His Girl Friday (1940)
Directed by Howard Hawks

Comedy / Romance
aka: Howard Hawks' His Girl Friday

Film Review

Abstract picture representing His Girl Friday (1940)
The fastest, funniest and finest screwball comedy of them all.  From start to finish, His Girl Friday races along at such a pace, somewhere between that of a tornado and an express train, that if you catch half of the jokes in a single viewing you have done well.  With dialogue rattled out at 100 words per minute above the average, this is a veritable test of endurance, as much for the audience as for the actors.  The film may be hard work but it is sublime entertainment and one of the greatest comedies to sneak (or rather sprint) out of Hollywood.

In what is unquestionably his best comedic role, Cary Grant plays a venal newspaper editor of the worst kind, and he does so with such irresistible charm that no matter what his character does (and he does some pretty rotten things) you can't help siding with him.  Of course it helps that he is partnered with the ballsy Rosalind Russell, who belts out lines like a hyperactive machine gun on industrial strength steroids and is the perfect foil for Grant's effortless smarm.  Russell's Hildy is a tough cookie (you can easily envisage her landing killer blows in a boxing ring) but you can't help pitying the poor girl for falling for such an odious schemer as Walter Burns.  It all goes to show that if you have enough charm and a nice smile you can get away with murder, and worse.

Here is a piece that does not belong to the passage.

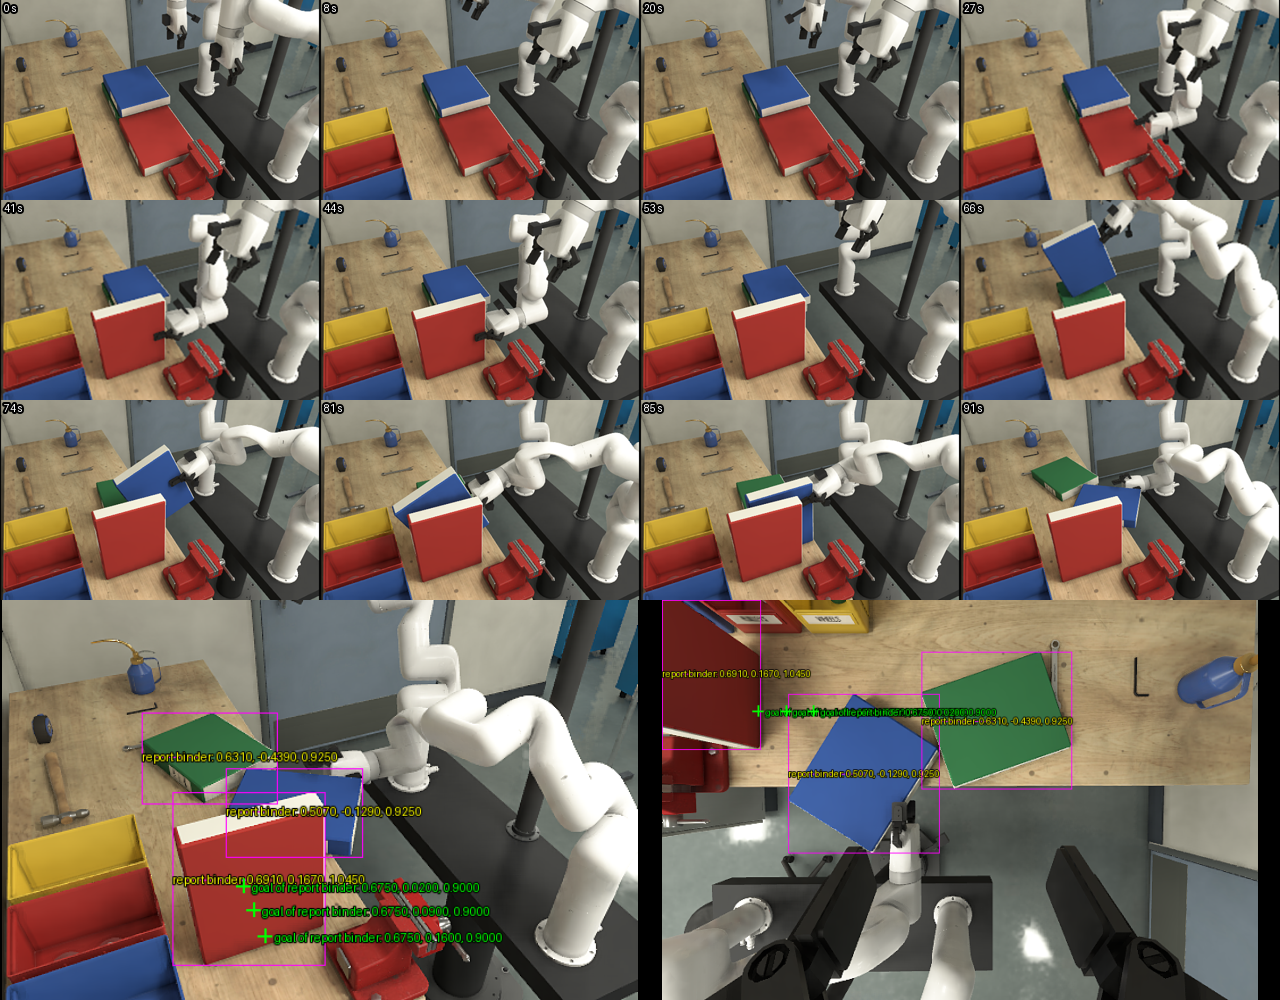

Strange as it may seem, His Girl Friday was originally intended to be a straight remake of Lewis Milestone's 1931 film The Front Page, which was based on the popular stage play by Ben Hecht and Charles MacArthur.  During the auditions, director Howard Hawks realised that the part of Hildy Johnson sounded better when read by a woman so he requested the entire script to be rewritten with Johnson now a female character.  The rapid-fire, overlapping dialogue was also Hawk's idea - the intention being to imitate how people spoke in real-life, which tends to be much faster than in films (although probably not as fast as the frenetic Grant-Russell exchanges, which are at a pace that most horse race commentators would struggle to beat).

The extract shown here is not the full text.